10 Ways to Go the Extra Mile with Web Design Projects
Simply getting a web design project and doing it isn’t enough these days. To win over clients, and gain repeat clients, we as web designers always need to make an extra effort and go the extra mile. Doing a bit extra per project can really have a lot of benefits. By doing so, we can always be moving forward with our careers and businesses.
Sometimes though, with either a lack in motivation or just unknowing of how to go about it, we don’t put in that extra bit enough to impress a client. It’s probably not that we haven’t done enough, but often times not over achieving (especially if you’re a solo worker), really isn’t enough. In this post we’ll go over ten simple methods for showing the client you care, and tips for giving a project more than what you promised.
1. Under Promise
This is perhaps one of the easiest methods to giving a project more than what the client bargained for. Just simply don’t promise do to all the great things you normally do anyway. Outline what you’ll do for a project just enough to win a client over, and then do what you normally do when it comes to web design projects on top of that.
Perhaps you don’t mind adding extra features to your web designs, and in fact, believe it’s necessary for a project’s success. Perhaps you take the planning and research phase very seriously, and use a lot of detail no matter what the project. Don’t emphasize your strengths through the design process, but instead emphasize the final results to win over clients. Let the client figure out on their own your incredible attention to detail, or your great communication skills while working with them.
2. Give Free Advice
Throughout the relationship of a web designer and client, off-topic conversation is bound to happen. For example, if a client mentions something about the redesign you’re doing as a step towards more website traffic, give some friendly advice on SEO and gaining new customers.
Giving a client tips about their website and business can easily show a client that you’re in it for them, not just for yourself.
3. Beat the Deadline
Always be generous when giving yourself deadlines. When giving a deadline to a client before a project begins, I always make it one week later than what I think I can actually do. This way, in case I get busy or run into a problem, I have that extra one week padding. If not, which is most of the time, I finish with flying colors a week early.

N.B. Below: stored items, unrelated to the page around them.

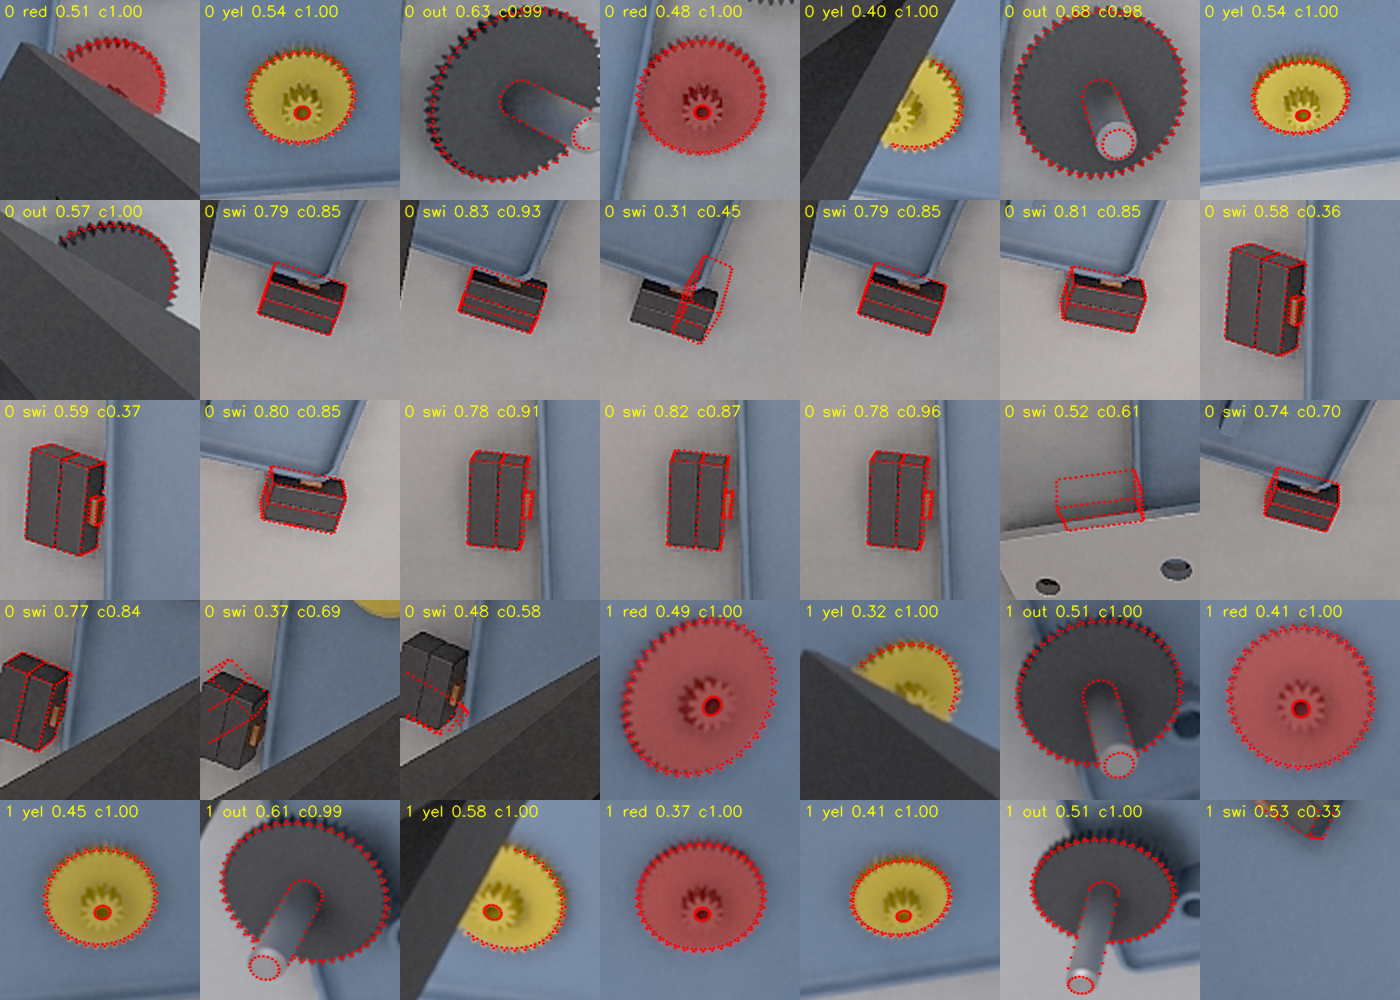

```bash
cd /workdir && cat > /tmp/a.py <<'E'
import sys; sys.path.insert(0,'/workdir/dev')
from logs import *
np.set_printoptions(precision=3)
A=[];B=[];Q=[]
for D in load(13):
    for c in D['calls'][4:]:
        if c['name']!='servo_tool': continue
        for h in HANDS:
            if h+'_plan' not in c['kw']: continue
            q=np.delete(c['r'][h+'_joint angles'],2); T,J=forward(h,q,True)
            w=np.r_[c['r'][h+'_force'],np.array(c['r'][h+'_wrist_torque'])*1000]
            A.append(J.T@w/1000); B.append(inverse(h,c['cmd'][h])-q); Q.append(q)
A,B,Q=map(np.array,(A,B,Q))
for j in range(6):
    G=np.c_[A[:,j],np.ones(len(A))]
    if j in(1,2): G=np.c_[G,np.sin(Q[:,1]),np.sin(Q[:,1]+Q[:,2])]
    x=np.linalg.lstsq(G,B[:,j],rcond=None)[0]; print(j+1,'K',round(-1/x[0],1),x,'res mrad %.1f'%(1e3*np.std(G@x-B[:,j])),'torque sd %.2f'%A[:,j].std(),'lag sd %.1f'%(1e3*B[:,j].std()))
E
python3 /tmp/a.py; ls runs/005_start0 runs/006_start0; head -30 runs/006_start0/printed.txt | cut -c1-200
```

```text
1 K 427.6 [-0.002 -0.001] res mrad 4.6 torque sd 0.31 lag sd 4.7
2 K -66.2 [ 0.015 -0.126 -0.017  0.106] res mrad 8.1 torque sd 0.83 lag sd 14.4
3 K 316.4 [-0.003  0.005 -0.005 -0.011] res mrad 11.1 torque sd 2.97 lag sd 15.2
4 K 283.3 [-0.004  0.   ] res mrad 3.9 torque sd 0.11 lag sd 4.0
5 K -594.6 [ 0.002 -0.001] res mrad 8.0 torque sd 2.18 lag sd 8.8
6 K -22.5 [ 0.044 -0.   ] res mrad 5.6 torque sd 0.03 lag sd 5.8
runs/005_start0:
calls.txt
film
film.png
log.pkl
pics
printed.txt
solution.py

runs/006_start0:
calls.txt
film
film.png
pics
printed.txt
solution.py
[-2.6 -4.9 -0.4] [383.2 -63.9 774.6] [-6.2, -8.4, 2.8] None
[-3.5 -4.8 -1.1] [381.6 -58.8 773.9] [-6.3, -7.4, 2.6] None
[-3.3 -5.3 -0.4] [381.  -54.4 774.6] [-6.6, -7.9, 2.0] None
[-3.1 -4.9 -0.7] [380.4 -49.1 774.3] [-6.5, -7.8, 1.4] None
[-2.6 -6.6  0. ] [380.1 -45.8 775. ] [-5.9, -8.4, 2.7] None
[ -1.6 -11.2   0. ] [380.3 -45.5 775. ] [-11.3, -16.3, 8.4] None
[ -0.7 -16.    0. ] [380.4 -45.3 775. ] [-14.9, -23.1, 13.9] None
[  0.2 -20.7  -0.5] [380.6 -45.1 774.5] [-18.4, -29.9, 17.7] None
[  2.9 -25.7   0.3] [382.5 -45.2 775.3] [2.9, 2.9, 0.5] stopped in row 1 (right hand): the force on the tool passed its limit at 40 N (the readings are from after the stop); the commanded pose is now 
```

Of course, the one week rule is not universal. Depending on the size and type of projects you specifically take on, this scope can change. For huge, long-term projects, it could be as much as a month, or for short-term projects as little as a day. Either way, the idea is to give yourself some padding, and therefore almost always come out with a client’s project before they’re expecting it.
4. Make it Easy for Them
With many of my clients, unless they specify otherwise, I use PHP includes to create an easy template for them to alter later. I use a header.php, footer.php, and sometimes sidebar.php, and then explain to them what they need to open to alter the right portion of the page. For my many clients that have a hard time reading through HTML and other code, this can really simplify things for them.
While some other clients don’t prefer that, I’m still sure to always clarify that I am available for maintenance and minor updates, and keep my code as clean and as documented as possible. Even when working with other designers/developers, keeping organized and usable code is a great way to keep them coming back.
Find a way to make the web design process easy for the client, and maintenance afterwards equally as easy. Clients are busy and will appreciate the effort.
5. Add Some Cool Features
6. Learn Something New & Add It
Learn a new design technique and implement it somewhere into the project. As one benefit, you’ll be improving yourself and learning something new with each project. (Talk about multi-tasking!) You’ll also give the client something better than your normal work, something better than they expected when they looked at your portfolio.
Just be sure when trying this out, though, that you’re not straying too far from your unique design style that the client fell in love with when viewing your portfolio in the first place.
7. Double-Check for Errors
It is of course expected that every web designer should present their clients with error-free validated code, and a perfect final website. To go the extra mile, though, once you begin the final design stage, don’t show your client the final piece until you’ve double checked for every possible error there is. Check for validation in both XHTML and CSS, re-read for any content errors (if you created any content), check all pages for miscellaneous problems, and check scripts for any bugs. Make sure everything is pixel-perfect for the design as well!
When you present the final design to the client, they will of course look for any final touches or fixes before you send over the files. When they have difficulty finding any, it will show your commitment to the project and fine attention to detail.
8. Give Free Service
Of course, always charge for bigger things, but for any fixes that take under a half an hour such as follow-up maintenance or little additions, give your clients a freebie every now and then. This can lead into dangerous territory when done all the time, as you never want a client always expecting free work. We definitely don’t want to go into debt with this one, but much of the time giving away a bit of free work for a dedicated client will keep them coming back with more projects.
If a blog has average content, average design, average layout, and average things to say you don’t stay long. Needless to say, you likely don’t come back. The web design of a blog is a huge piece of the puzzle. If a design can impress visitors at first glance, they’ll be likely to come back. A great design shows originality and uniqueness, and also quality.
9. Work Harder!
Nobody gives 100% on each project, even though we try. It’s just human nature. We get unmotivated, uninspired, and lazy. No motivation shows through in any design. Going the extra mile with a web design project can just simply mean getting the right dose of inspiration before you start, and that can be enough to create a great project that will impress.
Get in the habit of trying to find inspiration, doing the necessary research, and getting motivated before the start of each project. Don’t let yourself get into a rut or get bored with your design career. Never do, ‘let’s just get this over with’ work ever again.
10. Be Extra Professional
Whether it means meeting in person, over the phone, or spicing up proposals and quotes, step up your professionalism to impress clients. This can often times mean a better overall result to the project as well, because communication between you and the client are likely to improve.
Many repeat clients can come from doing a bit of extra work for each project, any all business depend on repeat business to stay afloat. Without happy clients and great projects, we have no income and a poor portfolio. While this post focuses primarily on impressing clients and going the extra mile for client projects, the same principles should be applied to your personal projects as well. This is a great way to get to where you want to be professionally, and to always be improving.
If you give 110%, you’re likely to improve your skill set by at least 10% as well. Better yourself and your business by staying inspired to do the greatest job you can for each and every project.